Her eyes were fixed on some point miles above the ceiling. I gave the "Huh?" response. She searched for moisture in her mouth and continued. "A few women, I wondered. Never worth worrying about, I guess. What we don't know." Then she said something about his Bloody Marys.
What I remember about Dad making a Bloody Mary was how he crushed the ice, and the ice machine stood on the bar and roared and crackled louder than our lawnmower with every cube he'd drop in. I was watching The Karate Kid on HBO and my Dad crushed the ice and conversation between he and Mom and a friend of theirs took on this staccato strobe light feel of pausing with every cube.
"I loved your father so much."
I told her that your books gave me a level of comfort and hope and sadness that I hadn't felt with anyone else. You convince me that humanity is so deeply and pathetically flawed that only some kind of powerful force could have such a sense of humor and love us enough to pull it all off.
"You should write him," Mom said.
"Write who?" I asked. "Dad?" That would be kinda weird. I mean, I'd written him in my journal, but not like an actual letter or anything.
"That author. You talk about him a lot. He seems really important to you."
"He is. But he's a Pulitzer Prize-winning, best-selling author. I think he kinda knows that he's important to lots of people."
"But he doesn't know it about you. And maybe he'd like to know. Maybe all of us like to know those things."
I shrugged and half-nodded. Sure, yeah, but come on.
"Wouldn't you want to know if you gave some stranger hope? I bet you sure would appreciate knowing that. Why is that man any different? I bet that's half the reason he writes."
"What's the other half?" I asked, but in that two-second gap, she had somehow drifted, and she was silent for a long pause. I stood up to look into her face and make sure she was OK.

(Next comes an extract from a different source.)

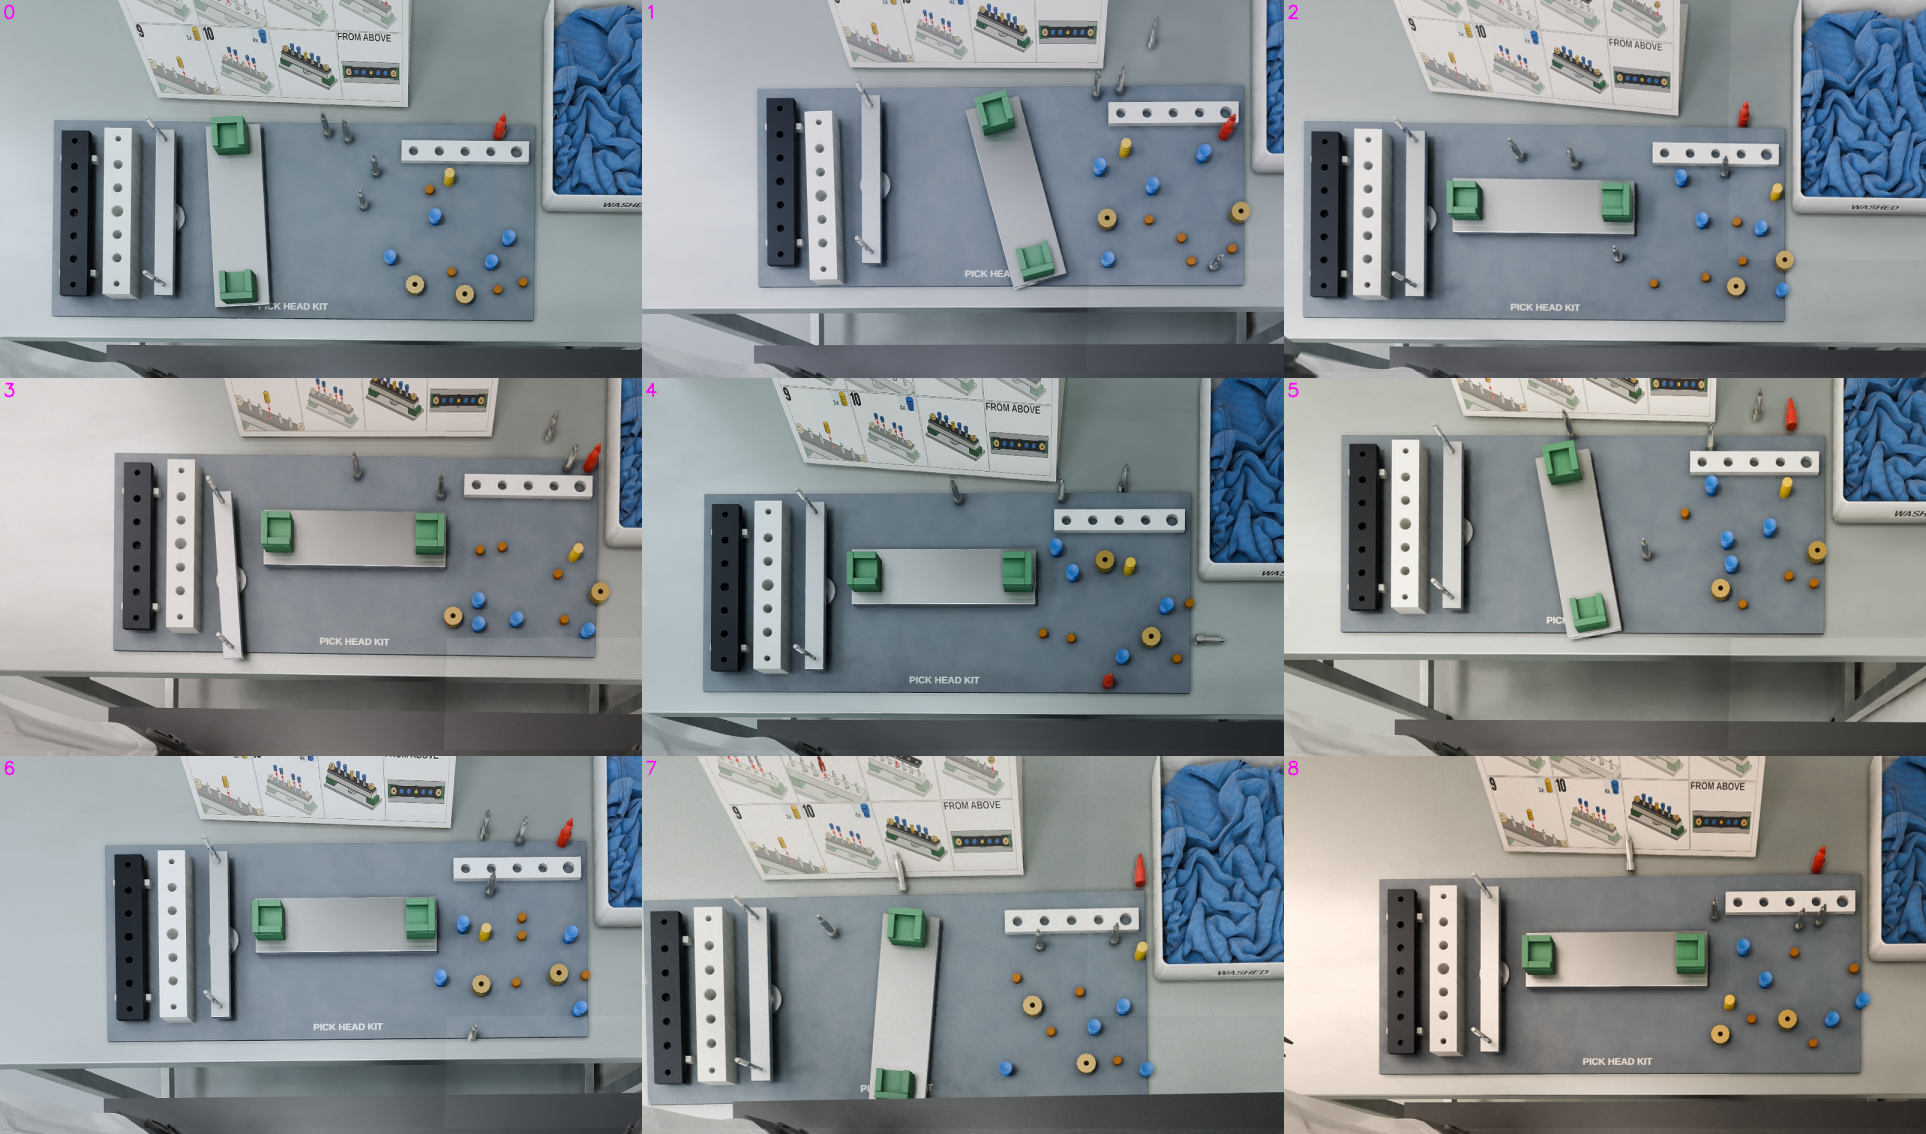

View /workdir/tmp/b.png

"I loved his Bloody Marys."
Mr. Russo, you know people. Or, maybe better put, you know people the way I think I know people, or the way I want to know people. You see in them such beauty and such pain, and it's never simple, although their actions may be occasionally predictable or inevitable. More importantly, you love people. You don't love them for the Wizard of Oz facades we all manage to create for others and ourselves. You love them because they all do stupid or inexplicable or random things that are out of character or out of bounds.
The worlds you create, where you are the God of sorts, are places where there's a God who cares for them, who shows grace and understanding and maybe even sympathizes with their plights. I know you love your creations, and you want the best from them, and even as you open that next door for a character, a door you've fated him to open, I know it pains you to do so. Your love of those people passes understanding.
And I just need to thank you personally for that. Every book is a gift, and I'm lucky to receive them.
OK OK, I'm also intensely jealous, but mostly lucky.